If you talk about dynamic proxies in EF there are two different types to distinguish:
- Proxies for lazy loading
- Proxies for change tracking
Usually a change tracking proxy also can serve as a proxy for lazy loading. The reverse is not true. This is because the requirements for change tracking proxies are higher, especially all properties - also the scalar properties - must be virtual
. For lazy loading it is enough that the navigation properties are virtual
.
The fact that a change tracking proxy always also allows to leverage lazy loading is the main reason why the DbContext has this configuration flag:
DbContext.Configuration.LazyLoadingEnabled
This flag is true by default. Setting it to false
disables lazy loading even if proxies are created. This is especially important if you are working with change tracking proxies but don't want to use those proxies for lazy loading as well.
The option ...
DbContext.Configuration.ProxyCreationEnabled
... disables proxy creation completely - for change tracking and lazy loading as well.
Both flags only have a meaning at all if your entity classes meet the requirements for creating either change tracking or lazy loading proxies.
Now, you know the purpose of dynamic lazy loading proxies. So, why should one use dynamic change tracking proxies?
Actually the only reason I am aware of is performance. But this is a very strong reason.
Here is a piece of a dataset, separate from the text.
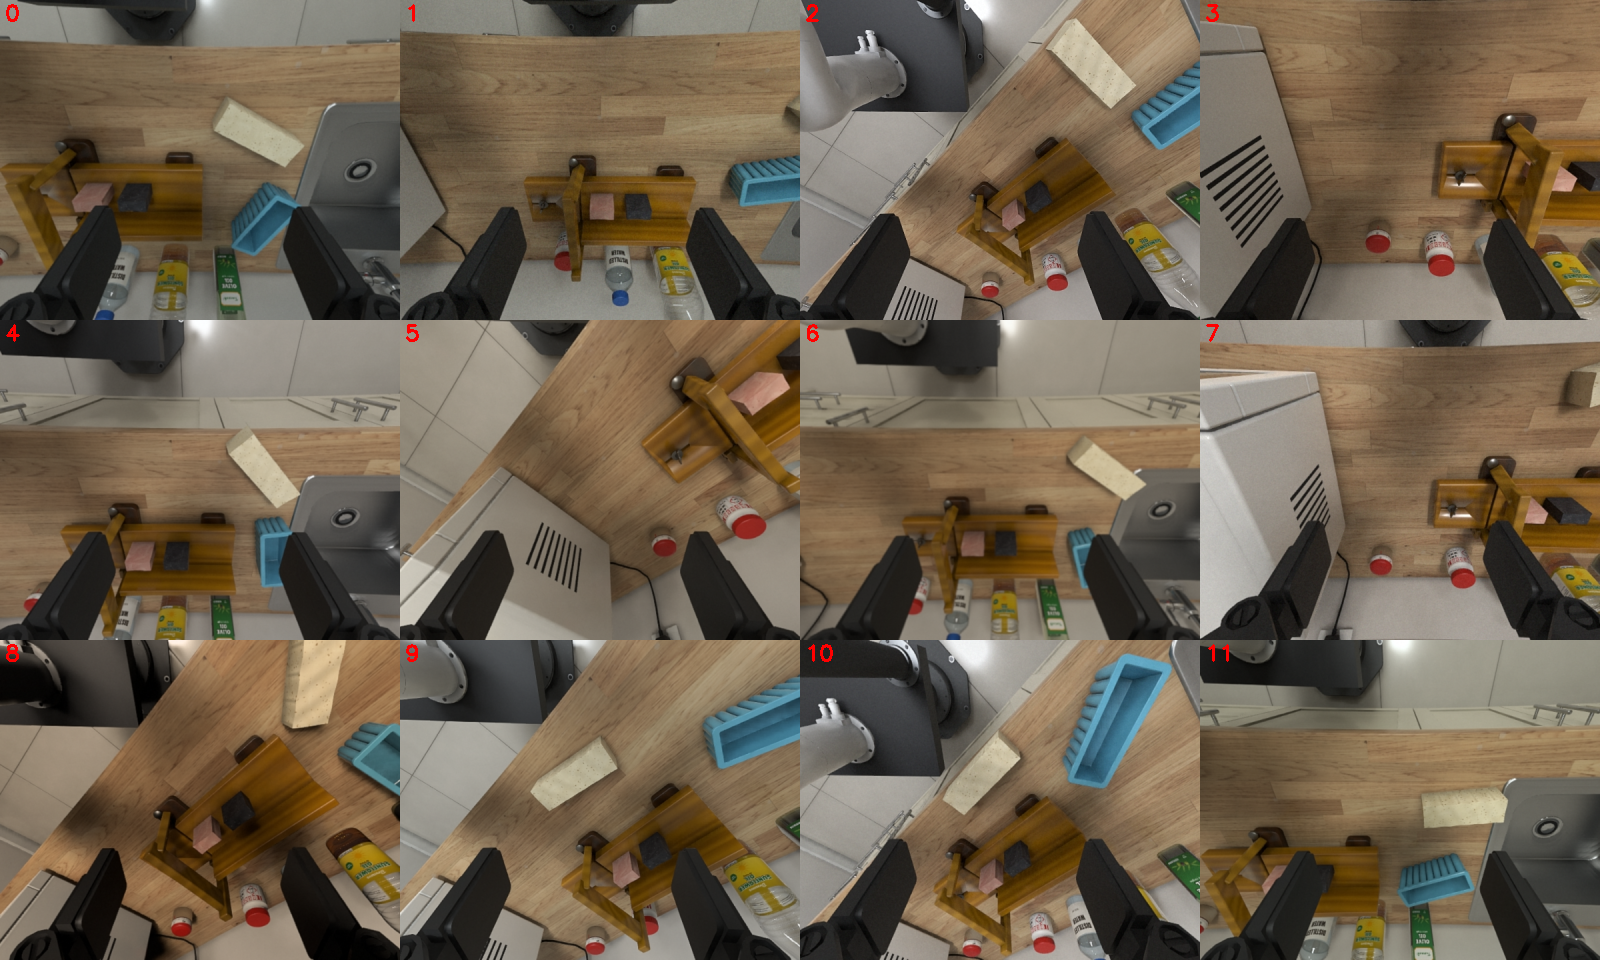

Comparing snapshot based change tracking with proxy based change tracking the performance difference is huge - from my measurements a factor of 50 to 100 is realistic (taken from a method which needed around one hour for 10000 entites with snapshot based change tracking and 30 to 60 seconds after making all properties virtual to enable change tracking proxies). This is getting an important factor if you have some application which processes and changes many (say more than 1000) entities. In a web application where you possibly only have Create/Change/Delete operations on single entities in a web request this difference doesn't matter so much.
In almost all situations you can leverage eager or explicite loading to achieve the same goal if you don't want to work with lazy loading proxies. The performance for proxy based lazy loading or non-proxy based explicite loading is the same because basically the same query happens when navigation properties are loaded - in the first case the proxy does the query, in the second case your hand-written code. So, you can live without lazy loading proxies without losing to much.
But if you want reasonable performance to process many, many entities there is no alternative to change tracking proxies - aside from using EntityObject
derived entities in EF 4.0 (not an option in EF 4.1 because it's forbidden when you use DbContext
) or not using Entity Framework at all.
Edit (May 2012)
In the meantime I have learned that there are situations where change tracking proxies are not faster or even worse in performance compared to snapshot based tracking.
Due to these complications when using change tracking proxies, the prefered way is to use snapshot based change tracking by default and use proxies carefully (after doing some tests) only in situations where high performance is required and where they prove to be faster than snapshot based change tracking.